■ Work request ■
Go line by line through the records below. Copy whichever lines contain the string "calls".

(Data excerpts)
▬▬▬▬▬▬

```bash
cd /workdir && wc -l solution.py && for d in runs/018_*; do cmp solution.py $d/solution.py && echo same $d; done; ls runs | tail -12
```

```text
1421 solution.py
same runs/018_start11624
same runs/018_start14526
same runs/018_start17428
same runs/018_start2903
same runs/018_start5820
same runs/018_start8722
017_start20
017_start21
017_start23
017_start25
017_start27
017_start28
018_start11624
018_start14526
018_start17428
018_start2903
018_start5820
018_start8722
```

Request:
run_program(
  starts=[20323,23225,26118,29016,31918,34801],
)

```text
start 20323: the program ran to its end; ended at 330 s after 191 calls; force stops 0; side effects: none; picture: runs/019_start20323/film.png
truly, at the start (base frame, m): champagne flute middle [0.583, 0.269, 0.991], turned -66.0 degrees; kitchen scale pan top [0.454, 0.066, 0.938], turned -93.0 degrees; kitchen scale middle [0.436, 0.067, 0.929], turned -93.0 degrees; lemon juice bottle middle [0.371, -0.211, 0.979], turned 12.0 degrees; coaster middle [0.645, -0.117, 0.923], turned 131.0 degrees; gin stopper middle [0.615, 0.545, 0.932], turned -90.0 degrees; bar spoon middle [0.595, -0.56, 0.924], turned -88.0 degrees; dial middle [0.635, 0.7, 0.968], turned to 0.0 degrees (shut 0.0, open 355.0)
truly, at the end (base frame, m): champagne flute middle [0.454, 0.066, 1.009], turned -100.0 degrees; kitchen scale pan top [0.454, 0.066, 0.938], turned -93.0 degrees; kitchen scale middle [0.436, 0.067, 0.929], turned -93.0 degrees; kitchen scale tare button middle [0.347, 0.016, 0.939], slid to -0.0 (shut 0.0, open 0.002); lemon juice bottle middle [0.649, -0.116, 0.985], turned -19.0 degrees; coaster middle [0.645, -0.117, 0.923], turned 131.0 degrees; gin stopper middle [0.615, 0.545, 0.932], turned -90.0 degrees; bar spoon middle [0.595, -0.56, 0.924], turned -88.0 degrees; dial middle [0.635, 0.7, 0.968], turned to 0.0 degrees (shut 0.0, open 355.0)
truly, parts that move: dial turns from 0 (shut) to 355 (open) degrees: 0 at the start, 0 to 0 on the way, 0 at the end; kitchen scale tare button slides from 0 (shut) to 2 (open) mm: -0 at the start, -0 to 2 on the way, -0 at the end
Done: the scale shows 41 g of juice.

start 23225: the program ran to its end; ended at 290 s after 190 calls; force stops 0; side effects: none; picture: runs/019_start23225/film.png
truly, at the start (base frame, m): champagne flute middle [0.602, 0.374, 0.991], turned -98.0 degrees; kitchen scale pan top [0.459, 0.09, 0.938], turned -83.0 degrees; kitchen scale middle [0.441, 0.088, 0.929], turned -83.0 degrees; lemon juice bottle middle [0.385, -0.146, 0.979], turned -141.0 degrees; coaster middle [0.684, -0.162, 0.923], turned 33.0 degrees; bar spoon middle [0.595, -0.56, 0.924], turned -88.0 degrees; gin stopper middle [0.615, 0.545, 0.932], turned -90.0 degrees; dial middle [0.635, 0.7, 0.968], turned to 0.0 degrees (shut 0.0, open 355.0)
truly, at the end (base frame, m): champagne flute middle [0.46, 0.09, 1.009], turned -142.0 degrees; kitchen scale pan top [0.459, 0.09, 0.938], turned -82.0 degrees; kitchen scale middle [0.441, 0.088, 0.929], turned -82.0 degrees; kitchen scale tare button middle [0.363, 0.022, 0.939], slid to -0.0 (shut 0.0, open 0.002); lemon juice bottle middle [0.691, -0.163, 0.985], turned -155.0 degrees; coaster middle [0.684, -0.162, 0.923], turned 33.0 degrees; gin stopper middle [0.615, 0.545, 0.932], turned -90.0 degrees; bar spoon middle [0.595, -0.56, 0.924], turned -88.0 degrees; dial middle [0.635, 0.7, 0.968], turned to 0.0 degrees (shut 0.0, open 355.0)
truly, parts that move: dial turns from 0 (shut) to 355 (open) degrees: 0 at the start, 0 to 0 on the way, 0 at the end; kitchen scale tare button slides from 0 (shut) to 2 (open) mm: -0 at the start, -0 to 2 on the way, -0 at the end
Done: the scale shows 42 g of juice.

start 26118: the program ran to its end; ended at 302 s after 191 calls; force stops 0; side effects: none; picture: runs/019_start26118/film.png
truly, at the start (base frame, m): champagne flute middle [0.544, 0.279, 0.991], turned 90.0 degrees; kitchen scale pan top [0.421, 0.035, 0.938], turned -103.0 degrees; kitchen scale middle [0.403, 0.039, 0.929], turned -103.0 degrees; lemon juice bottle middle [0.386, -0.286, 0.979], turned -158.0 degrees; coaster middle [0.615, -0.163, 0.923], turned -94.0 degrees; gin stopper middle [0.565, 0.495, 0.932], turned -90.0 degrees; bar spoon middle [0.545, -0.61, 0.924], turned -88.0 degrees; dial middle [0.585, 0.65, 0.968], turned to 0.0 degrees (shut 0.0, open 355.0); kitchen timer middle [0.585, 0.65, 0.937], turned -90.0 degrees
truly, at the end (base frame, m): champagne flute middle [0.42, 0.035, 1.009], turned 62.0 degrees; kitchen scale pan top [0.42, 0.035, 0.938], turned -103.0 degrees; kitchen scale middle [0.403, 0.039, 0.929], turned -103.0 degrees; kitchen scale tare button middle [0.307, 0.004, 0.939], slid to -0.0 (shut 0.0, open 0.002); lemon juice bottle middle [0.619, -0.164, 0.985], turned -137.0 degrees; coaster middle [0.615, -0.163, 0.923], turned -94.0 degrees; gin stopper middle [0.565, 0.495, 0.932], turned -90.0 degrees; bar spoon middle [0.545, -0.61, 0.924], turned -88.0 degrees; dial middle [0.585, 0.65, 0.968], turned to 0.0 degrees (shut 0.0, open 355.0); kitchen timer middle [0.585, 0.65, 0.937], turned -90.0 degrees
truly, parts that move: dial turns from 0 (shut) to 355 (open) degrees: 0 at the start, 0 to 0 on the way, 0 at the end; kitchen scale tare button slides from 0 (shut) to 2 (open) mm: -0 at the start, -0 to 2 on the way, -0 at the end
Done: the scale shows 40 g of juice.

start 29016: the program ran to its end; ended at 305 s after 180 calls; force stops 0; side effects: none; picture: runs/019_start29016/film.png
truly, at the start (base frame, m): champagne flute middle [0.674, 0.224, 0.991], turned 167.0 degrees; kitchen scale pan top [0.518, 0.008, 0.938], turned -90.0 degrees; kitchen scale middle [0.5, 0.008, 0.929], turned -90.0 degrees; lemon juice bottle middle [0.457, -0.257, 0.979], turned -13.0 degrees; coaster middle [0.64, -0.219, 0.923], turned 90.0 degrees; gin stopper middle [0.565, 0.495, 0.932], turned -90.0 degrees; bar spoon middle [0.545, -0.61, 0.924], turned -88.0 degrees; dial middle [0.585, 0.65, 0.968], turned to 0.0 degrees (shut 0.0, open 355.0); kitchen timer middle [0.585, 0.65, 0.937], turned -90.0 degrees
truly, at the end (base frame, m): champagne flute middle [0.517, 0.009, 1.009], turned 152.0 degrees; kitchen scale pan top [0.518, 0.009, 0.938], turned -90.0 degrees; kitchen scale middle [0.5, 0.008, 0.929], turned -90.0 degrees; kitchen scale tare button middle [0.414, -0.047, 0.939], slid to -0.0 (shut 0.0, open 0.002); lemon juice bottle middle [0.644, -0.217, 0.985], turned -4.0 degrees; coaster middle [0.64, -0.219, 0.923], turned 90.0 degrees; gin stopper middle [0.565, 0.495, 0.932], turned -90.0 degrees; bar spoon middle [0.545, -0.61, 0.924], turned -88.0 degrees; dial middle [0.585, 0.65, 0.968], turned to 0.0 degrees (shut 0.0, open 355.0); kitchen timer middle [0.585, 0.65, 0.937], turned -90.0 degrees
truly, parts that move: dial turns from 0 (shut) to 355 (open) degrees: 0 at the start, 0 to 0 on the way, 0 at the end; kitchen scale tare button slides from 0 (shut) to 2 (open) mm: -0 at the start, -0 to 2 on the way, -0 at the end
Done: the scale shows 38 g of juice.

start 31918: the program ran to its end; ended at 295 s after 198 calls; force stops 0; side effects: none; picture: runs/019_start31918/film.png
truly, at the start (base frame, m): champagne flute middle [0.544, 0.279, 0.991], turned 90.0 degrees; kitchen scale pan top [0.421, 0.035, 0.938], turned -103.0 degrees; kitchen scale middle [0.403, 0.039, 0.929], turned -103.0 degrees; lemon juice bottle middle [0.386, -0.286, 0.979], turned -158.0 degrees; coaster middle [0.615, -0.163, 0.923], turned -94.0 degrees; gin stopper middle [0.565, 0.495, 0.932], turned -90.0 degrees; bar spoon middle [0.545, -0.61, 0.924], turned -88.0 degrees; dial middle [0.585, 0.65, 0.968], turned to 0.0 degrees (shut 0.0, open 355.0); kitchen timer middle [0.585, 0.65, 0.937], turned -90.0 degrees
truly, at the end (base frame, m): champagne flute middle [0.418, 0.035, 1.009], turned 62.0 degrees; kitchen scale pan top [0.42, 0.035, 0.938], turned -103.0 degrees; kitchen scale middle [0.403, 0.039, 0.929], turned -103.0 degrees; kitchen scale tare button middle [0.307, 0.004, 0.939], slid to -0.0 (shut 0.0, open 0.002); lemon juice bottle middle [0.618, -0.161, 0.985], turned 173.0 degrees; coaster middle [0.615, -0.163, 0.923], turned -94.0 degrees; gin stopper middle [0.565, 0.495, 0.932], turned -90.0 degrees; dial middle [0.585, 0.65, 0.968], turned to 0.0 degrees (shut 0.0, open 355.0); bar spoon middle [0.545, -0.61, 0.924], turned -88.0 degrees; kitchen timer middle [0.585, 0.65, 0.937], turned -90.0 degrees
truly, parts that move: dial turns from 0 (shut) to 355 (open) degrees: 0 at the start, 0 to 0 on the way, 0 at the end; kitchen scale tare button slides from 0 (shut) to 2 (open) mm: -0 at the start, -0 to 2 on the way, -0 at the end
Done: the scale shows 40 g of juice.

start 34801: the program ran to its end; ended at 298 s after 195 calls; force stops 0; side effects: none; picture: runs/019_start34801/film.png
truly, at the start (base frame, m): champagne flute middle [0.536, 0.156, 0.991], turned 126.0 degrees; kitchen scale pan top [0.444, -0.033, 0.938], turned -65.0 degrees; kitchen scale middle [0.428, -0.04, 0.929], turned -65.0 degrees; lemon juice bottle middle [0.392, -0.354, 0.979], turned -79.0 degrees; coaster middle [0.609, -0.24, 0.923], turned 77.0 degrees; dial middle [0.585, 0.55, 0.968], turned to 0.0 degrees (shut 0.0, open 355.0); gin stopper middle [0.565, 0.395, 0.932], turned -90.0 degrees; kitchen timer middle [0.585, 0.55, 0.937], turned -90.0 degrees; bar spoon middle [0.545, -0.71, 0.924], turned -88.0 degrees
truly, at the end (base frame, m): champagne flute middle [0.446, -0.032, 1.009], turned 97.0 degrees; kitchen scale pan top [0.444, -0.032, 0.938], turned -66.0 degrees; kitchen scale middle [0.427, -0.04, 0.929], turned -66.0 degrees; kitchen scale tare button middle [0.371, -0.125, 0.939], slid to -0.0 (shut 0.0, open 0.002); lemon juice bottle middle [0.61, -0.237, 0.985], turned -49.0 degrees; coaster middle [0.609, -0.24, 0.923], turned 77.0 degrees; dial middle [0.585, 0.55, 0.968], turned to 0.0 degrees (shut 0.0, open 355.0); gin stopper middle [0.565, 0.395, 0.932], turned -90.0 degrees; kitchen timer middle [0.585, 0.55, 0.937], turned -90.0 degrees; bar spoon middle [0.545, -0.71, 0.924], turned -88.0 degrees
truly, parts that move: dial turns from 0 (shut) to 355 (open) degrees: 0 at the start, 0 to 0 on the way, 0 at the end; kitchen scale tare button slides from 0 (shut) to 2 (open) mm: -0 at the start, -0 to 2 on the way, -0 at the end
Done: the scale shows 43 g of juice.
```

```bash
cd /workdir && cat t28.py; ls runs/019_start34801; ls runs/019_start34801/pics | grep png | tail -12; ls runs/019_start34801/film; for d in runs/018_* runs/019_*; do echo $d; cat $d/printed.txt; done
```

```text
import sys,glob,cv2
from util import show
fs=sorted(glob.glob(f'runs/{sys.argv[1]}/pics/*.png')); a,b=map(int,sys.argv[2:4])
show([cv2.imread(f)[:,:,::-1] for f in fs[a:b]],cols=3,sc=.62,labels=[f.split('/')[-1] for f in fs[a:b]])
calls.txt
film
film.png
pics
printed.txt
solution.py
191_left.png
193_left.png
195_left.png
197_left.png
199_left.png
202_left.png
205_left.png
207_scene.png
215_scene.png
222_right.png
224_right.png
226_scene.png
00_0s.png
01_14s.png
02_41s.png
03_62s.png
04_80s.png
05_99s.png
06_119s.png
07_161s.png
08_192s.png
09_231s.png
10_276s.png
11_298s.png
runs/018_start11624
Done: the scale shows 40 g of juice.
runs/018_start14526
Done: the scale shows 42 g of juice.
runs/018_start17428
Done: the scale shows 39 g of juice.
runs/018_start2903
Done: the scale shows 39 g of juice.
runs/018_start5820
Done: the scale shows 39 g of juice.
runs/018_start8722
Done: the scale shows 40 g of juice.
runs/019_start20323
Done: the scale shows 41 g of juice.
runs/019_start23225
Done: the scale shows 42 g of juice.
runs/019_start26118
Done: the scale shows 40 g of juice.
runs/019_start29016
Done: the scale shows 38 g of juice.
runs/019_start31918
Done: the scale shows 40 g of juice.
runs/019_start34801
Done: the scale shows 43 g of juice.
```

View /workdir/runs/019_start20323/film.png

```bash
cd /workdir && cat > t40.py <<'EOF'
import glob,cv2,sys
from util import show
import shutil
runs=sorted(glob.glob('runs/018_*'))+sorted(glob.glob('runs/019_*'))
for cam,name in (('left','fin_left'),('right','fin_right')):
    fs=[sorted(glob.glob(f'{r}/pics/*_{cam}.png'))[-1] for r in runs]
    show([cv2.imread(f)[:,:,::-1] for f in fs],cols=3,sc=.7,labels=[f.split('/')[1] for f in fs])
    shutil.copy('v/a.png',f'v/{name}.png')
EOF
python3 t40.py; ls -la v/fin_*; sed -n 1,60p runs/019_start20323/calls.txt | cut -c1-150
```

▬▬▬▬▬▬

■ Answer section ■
start 20323: the program ran to its end; ended at 330 s after 191 calls; force stops 0; side effects: none; picture: runs/019_start20323/film.png
start 23225: the program ran to its end; ended at 290 s after 190 calls; force stops 0; side effects: none; picture: runs/019_start23225/film.png
start 26118: the program ran to its end; ended at 302 s after 191 calls; force stops 0; side effects: none; picture: runs/019_start26118/film.png
start 29016: the program ran to its end; ended at 305 s after 180 calls; force stops 0; side effects: none; picture: runs/019_start29016/film.png
start 31918: the program ran to its end; ended at 295 s after 198 calls; force stops 0; side effects: none; picture: runs/019_start31918/film.png
start 34801: the program ran to its end; ended at 298 s after 195 calls; force stops 0; side effects: none; picture: runs/019_start34801/film.png
calls.txt
python3 t40.py; ls -la v/fin_*; sed -n 1,60p runs/019_start20323/calls.txt | cut -c1-150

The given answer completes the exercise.